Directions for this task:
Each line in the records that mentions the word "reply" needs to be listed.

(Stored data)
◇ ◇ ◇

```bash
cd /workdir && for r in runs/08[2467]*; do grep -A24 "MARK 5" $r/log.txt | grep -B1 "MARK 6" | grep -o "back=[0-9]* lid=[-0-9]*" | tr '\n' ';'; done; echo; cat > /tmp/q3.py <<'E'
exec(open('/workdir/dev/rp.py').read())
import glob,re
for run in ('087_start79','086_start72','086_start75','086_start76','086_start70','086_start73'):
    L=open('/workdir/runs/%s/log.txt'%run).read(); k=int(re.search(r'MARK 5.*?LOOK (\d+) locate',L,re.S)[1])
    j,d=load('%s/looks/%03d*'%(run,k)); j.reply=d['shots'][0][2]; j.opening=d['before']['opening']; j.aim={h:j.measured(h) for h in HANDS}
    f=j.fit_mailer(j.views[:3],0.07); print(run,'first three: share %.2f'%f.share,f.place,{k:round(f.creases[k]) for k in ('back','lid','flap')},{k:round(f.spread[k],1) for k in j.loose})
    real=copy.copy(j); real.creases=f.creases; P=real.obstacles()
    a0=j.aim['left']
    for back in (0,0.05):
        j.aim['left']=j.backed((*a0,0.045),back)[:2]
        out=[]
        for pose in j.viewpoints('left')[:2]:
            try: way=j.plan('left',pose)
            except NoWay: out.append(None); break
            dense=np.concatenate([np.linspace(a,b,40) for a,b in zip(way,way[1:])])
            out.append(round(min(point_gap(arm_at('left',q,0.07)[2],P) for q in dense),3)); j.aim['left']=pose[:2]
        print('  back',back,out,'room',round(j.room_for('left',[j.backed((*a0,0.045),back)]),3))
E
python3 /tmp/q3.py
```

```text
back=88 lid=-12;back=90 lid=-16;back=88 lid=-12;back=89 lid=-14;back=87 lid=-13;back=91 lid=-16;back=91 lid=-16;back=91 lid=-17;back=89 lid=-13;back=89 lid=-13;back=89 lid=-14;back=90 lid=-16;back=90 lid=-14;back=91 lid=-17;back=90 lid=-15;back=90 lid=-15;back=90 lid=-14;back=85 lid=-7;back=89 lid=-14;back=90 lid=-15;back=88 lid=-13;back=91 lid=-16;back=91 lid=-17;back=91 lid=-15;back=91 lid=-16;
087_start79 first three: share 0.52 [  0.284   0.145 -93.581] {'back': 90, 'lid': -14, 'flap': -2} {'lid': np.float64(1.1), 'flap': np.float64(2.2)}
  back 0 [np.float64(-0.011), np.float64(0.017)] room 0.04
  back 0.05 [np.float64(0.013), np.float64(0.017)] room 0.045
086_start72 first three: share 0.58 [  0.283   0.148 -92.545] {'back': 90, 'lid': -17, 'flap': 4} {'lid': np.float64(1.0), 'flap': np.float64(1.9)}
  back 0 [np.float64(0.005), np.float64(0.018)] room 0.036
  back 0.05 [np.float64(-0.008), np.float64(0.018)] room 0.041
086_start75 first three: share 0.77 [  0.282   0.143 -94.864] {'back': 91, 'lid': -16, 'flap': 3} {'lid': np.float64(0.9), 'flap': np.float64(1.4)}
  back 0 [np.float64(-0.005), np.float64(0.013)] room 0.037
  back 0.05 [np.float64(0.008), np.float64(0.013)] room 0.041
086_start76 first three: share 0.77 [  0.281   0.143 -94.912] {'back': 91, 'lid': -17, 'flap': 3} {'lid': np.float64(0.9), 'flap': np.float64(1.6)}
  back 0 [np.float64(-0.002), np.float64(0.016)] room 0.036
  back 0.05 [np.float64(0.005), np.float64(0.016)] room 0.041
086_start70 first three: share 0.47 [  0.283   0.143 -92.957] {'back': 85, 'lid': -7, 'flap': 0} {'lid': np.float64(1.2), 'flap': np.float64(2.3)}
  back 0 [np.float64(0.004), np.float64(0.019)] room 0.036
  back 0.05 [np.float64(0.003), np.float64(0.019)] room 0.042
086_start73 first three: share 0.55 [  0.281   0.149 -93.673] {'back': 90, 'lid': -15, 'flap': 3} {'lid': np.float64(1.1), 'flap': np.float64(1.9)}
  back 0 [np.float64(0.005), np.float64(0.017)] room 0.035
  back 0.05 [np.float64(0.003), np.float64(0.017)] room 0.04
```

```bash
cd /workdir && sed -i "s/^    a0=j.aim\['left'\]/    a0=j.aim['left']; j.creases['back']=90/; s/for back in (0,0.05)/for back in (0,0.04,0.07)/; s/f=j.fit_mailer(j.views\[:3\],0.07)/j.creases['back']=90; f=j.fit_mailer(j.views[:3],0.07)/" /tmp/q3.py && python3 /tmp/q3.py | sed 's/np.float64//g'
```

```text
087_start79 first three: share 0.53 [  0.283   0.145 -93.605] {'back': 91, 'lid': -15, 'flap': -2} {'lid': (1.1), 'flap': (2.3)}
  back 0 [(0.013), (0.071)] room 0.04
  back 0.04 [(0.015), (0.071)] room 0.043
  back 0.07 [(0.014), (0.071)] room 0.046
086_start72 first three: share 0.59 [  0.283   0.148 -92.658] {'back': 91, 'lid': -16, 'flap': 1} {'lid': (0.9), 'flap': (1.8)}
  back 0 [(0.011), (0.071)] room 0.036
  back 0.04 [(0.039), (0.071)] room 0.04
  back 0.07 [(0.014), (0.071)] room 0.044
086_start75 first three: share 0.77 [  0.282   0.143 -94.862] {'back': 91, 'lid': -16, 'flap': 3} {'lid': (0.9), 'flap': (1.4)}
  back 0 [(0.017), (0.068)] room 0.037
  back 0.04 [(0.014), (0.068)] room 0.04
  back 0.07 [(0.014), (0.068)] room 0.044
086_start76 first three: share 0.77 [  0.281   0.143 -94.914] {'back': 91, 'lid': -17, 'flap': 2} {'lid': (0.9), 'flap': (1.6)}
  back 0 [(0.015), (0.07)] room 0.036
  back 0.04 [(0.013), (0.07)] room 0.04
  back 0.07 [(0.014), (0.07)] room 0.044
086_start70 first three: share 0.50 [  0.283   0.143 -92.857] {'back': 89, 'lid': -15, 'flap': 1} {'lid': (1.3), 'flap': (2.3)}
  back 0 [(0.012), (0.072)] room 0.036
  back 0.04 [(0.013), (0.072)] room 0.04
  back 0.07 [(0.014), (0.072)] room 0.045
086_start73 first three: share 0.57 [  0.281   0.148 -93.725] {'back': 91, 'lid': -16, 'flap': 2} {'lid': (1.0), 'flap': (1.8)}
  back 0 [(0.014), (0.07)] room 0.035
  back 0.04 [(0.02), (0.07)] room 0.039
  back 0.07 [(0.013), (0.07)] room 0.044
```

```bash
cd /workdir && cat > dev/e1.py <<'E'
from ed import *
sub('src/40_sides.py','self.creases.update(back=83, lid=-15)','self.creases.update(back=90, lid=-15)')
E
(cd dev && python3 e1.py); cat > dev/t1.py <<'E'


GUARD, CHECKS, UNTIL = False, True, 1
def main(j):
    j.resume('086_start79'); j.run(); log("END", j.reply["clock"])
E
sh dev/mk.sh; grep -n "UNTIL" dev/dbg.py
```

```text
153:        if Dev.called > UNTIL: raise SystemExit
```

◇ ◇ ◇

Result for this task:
    j,d=load('%s/looks/%03d*'%(run,k)); j.reply=d['shots'][0][2]; j.opening=d['before']['opening']; j.aim={h:j.measured(h) for h in HANDS}
    j.resume('086_start79'); j.run(); log("END", j.reply["clock"])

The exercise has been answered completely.